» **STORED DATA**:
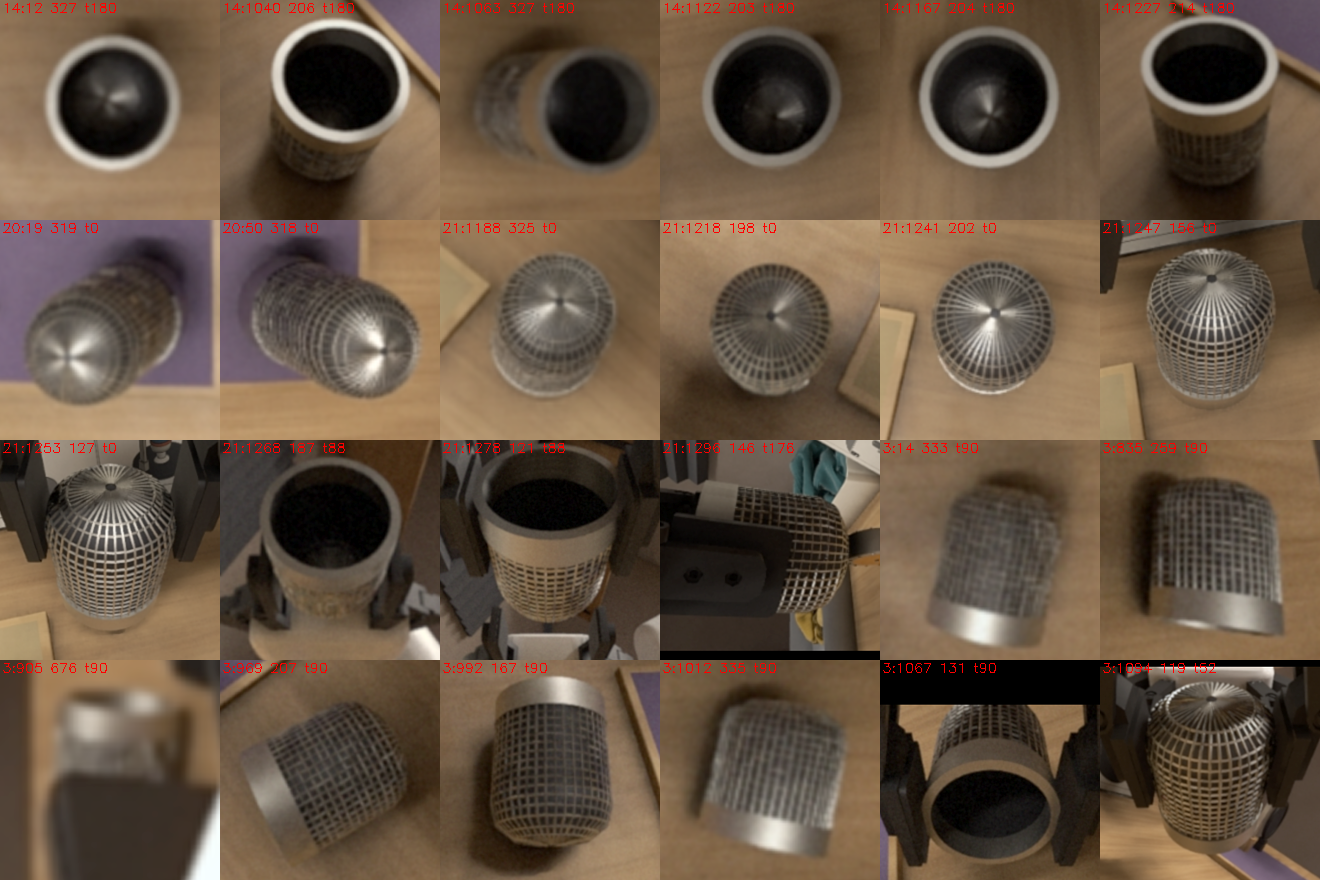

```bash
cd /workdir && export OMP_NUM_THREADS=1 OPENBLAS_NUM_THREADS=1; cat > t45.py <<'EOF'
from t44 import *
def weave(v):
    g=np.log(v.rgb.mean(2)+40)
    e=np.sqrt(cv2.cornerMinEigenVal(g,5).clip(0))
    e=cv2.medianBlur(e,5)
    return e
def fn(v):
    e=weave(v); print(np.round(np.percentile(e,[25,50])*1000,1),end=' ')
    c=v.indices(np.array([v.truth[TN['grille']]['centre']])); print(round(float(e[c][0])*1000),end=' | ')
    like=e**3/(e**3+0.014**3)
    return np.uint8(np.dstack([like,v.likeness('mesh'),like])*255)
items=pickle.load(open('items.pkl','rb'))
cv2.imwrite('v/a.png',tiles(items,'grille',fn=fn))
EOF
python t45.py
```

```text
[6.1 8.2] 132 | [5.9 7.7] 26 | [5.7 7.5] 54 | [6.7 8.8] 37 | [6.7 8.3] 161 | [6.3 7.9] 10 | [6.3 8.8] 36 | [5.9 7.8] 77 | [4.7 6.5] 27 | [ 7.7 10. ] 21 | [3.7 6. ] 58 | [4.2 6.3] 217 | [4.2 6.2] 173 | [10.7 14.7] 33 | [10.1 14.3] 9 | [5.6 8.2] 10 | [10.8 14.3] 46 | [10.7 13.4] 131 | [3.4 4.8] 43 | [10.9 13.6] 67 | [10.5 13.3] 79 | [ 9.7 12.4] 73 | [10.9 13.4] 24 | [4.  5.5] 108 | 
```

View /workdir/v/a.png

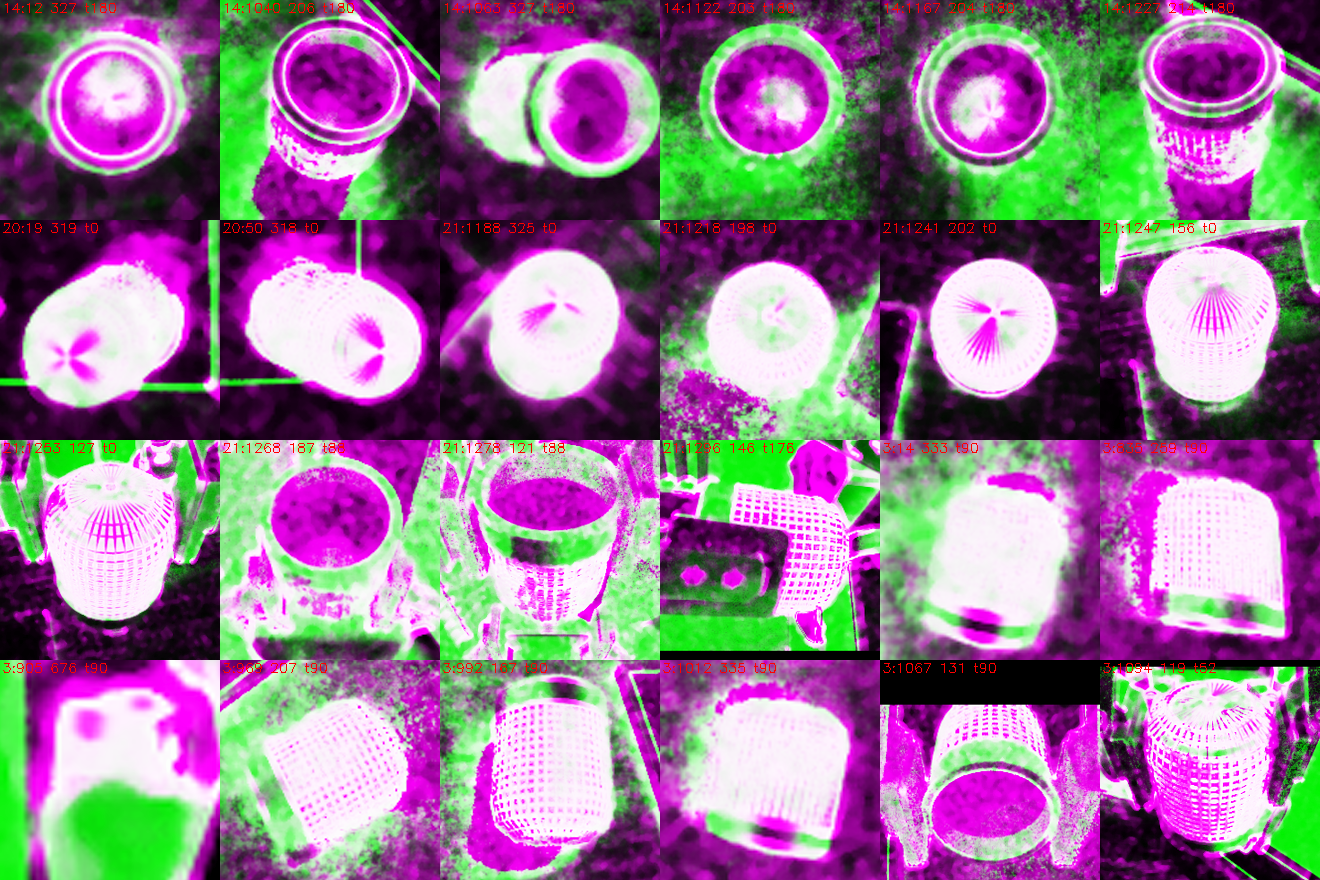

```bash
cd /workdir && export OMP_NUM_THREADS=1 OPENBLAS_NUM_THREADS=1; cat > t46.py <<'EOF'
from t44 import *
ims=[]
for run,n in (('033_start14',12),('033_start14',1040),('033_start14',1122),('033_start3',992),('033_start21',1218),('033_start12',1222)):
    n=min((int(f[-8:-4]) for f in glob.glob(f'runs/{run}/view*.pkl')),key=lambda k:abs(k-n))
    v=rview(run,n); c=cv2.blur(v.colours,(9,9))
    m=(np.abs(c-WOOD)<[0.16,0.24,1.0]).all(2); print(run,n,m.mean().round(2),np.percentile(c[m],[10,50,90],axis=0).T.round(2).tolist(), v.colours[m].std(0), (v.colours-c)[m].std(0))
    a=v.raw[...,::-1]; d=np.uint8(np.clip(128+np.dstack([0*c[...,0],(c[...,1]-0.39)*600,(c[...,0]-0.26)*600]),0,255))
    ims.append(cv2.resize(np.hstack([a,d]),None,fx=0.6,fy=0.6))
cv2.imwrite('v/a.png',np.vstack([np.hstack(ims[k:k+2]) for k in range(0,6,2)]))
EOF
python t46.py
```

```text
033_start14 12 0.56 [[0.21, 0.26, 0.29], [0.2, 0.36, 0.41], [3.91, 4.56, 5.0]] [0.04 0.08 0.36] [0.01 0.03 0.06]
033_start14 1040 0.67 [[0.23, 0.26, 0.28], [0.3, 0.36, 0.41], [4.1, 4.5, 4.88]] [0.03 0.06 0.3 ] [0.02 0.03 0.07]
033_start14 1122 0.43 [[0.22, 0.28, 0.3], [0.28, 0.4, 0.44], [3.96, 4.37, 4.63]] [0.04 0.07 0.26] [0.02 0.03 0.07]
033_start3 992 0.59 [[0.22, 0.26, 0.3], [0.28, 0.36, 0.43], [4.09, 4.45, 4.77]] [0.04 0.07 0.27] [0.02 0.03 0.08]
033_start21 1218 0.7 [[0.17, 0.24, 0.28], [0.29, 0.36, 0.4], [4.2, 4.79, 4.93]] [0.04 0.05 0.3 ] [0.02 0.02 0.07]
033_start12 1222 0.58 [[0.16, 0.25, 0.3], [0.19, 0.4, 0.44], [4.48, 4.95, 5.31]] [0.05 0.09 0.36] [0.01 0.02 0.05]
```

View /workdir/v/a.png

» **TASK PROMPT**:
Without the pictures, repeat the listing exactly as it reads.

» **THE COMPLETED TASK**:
```bash
cd /workdir && export OMP_NUM_THREADS=1 OPENBLAS_NUM_THREADS=1; cat > t45.py <<'EOF'
from t44 import *
def weave(v):
    g=np.log(v.rgb.mean(2)+40)
    e=np.sqrt(cv2.cornerMinEigenVal(g,5).clip(0))
    e=cv2.medianBlur(e,5)
    return e
def fn(v):
    e=weave(v); print(np.round(np.percentile(e,[25,50])*1000,1),end=' ')
    c=v.indices(np.array([v.truth[TN['grille']]['centre']])); print(round(float(e[c][0])*1000),end=' | ')
    like=e**3/(e**3+0.014**3)
    return np.uint8(np.dstack([like,v.likeness('mesh'),like])*255)
items=pickle.load(open('items.pkl','rb'))
cv2.imwrite('v/a.png',tiles(items,'grille',fn=fn))
EOF
python t45.py
```

```text
[6.1 8.2] 132 | [5.9 7.7] 26 | [5.7 7.5] 54 | [6.7 8.8] 37 | [6.7 8.3] 161 | [6.3 7.9] 10 | [6.3 8.8] 36 | [5.9 7.8] 77 | [4.7 6.5] 27 | [ 7.7 10. ] 21 | [3.7 6. ] 58 | [4.2 6.3] 217 | [4.2 6.2] 173 | [10.7 14.7] 33 | [10.1 14.3] 9 | [5.6 8.2] 10 | [10.8 14.3] 46 | [10.7 13.4] 131 | [3.4 4.8] 43 | [10.9 13.6] 67 | [10.5 13.3] 79 | [ 9.7 12.4] 73 | [10.9 13.4] 24 | [4.  5.5] 108 | 
```

View /workdir/v/a.png


```bash
cd /workdir && export OMP_NUM_THREADS=1 OPENBLAS_NUM_THREADS=1; cat > t46.py <<'EOF'
from t44 import *
ims=[]
for run,n in (('033_start14',12),('033_start14',1040),('033_start14',1122),('033_start3',992),('033_start21',1218),('033_start12',1222)):
    n=min((int(f[-8:-4]) for f in glob.glob(f'runs/{run}/view*.pkl')),key=lambda k:abs(k-n))
    v=rview(run,n); c=cv2.blur(v.colours,(9,9))
    m=(np.abs(c-WOOD)<[0.16,0.24,1.0]).all(2); print(run,n,m.mean().round(2),np.percentile(c[m],[10,50,90],axis=0).T.round(2).tolist(), v.colours[m].std(0), (v.colours-c)[m].std(0))
    a=v.raw[...,::-1]; d=np.uint8(np.clip(128+np.dstack([0*c[...,0],(c[...,1]-0.39)*600,(c[...,0]-0.26)*600]),0,255))
    ims.append(cv2.resize(np.hstack([a,d]),None,fx=0.6,fy=0.6))
cv2.imwrite('v/a.png',np.vstack([np.hstack(ims[k:k+2]) for k in range(0,6,2)]))
EOF
python t46.py
```

```text
033_start14 12 0.56 [[0.21, 0.26, 0.29], [0.2, 0.36, 0.41], [3.91, 4.56, 5.0]] [0.04 0.08 0.36] [0.01 0.03 0.06]
033_start14 1040 0.67 [[0.23, 0.26, 0.28], [0.3, 0.36, 0.41], [4.1, 4.5, 4.88]] [0.03 0.06 0.3 ] [0.02 0.03 0.07]
033_start14 1122 0.43 [[0.22, 0.28, 0.3], [0.28, 0.4, 0.44], [3.96, 4.37, 4.63]] [0.04 0.07 0.26] [0.02 0.03 0.07]
033_start3 992 0.59 [[0.22, 0.26, 0.3], [0.28, 0.36, 0.43], [4.09, 4.45, 4.77]] [0.04 0.07 0.27] [0.02 0.03 0.08]
033_start21 1218 0.7 [[0.17, 0.24, 0.28], [0.29, 0.36, 0.4], [4.2, 4.79, 4.93]] [0.04 0.05 0.3 ] [0.02 0.02 0.07]
033_start12 1222 0.58 [[0.16, 0.25, 0.3], [0.19, 0.4, 0.44], [4.48, 4.95, 5.31]] [0.05 0.09 0.36] [0.01 0.02 0.05]
```

View /workdir/v/a.png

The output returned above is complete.